Technical information
- Licensing authority: FCC
- Facility ID: 39807
- Class: C
- Power: 1,000 watts (unlimited)
- Translators: 98.9 W255CP (Hagerstown); 106.3 W292FR (Frederick);
- Repeater: 106.9 WWEG-HD4 (Myersville)

Links
- Public license information: Public file; LMS;
- Website: www.989wark.com

= WARK (AM) =

WARK (1490 kHz) is an commercial AM radio station located in Hagerstown, Maryland, it features a news/talk radio format including syndicated shows with Mike Gallagher,
Sean Hannity, and Mark Levin. The station also carries sporting events for the Baltimore Orioles, Baltimore Ravens, and Maryland Terrapins.

==Ownership==
WARK is owned by Manning Broadcasting, Inc. WARK broadcasts an FM translator (W255CP) on 98.9 MHz (250 watts @ 341 feet on the WARK tower). WARK is also simulcast on WWEG HD4.

==History==
The station signed on the air on July 20, 1947.

During the 1960s and 1970s, while owned by Washington DC–based Rau Radio, WARK was a primary source for top 40 music in Hagerstown. Around 1977, WARK adjusted its format to "Adult Rock" (an early form of the "adult contemporary" format) and took on the 15ARK moniker. This lasted until February 1981, when they became Skyline Radio, a mixed talk/music format. It failed within three months; the station was again playing Adult Rock on 15ARK as of May 1981, and made a last foray into a broader Top 40 format with "The Ark" in early/mid-1982. In August 1982, the station changed format again to the Music of Your Life syndicated format. This lasted until sometime in the mid 2000s, when they became a full-time talk radio station. In October 1982, Rau Radio sold WARK to Manning Broadcasting; in 2005, the station was acquired by Nassau Broadcasting Partners.
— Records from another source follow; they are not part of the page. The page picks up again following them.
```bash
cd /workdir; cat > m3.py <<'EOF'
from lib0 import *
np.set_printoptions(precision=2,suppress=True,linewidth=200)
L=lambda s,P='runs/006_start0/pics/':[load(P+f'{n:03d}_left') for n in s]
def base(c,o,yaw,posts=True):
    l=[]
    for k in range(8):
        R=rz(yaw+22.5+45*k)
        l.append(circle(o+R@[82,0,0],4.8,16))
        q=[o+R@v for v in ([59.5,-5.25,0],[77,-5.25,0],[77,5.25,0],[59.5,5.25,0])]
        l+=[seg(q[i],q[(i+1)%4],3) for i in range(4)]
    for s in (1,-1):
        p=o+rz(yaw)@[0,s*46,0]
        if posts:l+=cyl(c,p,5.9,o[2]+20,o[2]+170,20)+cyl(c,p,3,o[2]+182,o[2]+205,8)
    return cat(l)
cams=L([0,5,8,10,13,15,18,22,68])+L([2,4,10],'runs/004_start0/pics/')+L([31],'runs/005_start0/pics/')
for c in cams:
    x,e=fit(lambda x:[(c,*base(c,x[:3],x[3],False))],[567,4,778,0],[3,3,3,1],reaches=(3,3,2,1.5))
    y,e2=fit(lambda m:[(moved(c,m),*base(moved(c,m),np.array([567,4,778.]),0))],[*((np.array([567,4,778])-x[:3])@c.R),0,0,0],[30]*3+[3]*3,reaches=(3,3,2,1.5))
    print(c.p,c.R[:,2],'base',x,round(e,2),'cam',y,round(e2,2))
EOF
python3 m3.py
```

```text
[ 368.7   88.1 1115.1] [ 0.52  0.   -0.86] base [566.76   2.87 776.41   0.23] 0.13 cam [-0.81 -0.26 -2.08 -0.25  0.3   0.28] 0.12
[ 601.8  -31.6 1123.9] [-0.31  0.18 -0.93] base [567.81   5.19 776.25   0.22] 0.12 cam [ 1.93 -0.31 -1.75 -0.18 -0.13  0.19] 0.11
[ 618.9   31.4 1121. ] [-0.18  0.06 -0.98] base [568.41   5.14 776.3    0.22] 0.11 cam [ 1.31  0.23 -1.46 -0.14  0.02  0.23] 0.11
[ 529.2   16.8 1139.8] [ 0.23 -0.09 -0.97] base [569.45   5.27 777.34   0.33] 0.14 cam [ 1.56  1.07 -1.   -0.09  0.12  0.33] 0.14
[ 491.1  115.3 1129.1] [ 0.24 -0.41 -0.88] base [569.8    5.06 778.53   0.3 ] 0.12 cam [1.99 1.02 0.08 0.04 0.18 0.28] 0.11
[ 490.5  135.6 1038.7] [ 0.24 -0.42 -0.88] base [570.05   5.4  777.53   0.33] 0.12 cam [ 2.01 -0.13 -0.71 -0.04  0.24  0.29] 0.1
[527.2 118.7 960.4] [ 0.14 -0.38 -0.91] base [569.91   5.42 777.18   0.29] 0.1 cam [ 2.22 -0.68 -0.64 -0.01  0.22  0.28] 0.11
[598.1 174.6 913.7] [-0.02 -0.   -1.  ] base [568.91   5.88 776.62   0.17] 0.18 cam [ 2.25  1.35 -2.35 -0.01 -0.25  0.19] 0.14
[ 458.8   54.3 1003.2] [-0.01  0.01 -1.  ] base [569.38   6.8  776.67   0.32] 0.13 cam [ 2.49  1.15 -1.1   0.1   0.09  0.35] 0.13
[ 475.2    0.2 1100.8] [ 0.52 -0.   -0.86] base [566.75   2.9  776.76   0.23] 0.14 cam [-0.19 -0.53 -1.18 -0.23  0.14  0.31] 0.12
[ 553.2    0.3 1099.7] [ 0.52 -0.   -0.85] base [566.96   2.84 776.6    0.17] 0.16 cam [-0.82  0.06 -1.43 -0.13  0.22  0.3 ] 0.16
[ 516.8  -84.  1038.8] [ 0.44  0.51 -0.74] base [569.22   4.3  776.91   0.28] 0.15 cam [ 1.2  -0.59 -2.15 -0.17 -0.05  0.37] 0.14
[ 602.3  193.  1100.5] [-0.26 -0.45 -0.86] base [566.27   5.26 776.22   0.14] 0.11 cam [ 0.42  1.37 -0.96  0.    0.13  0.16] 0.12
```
After Nassau went into chapter 11 bankruptcy protection, WARK and WWEG, along with WAFY in Frederick, were purchased by Manning Broadcasting in May 2012, with the sale being completed on November 1, 2012, at a price of $6.4 million. Manning's repurchase of WARK and WWEG followed a lawsuit against Nassau over missed payments.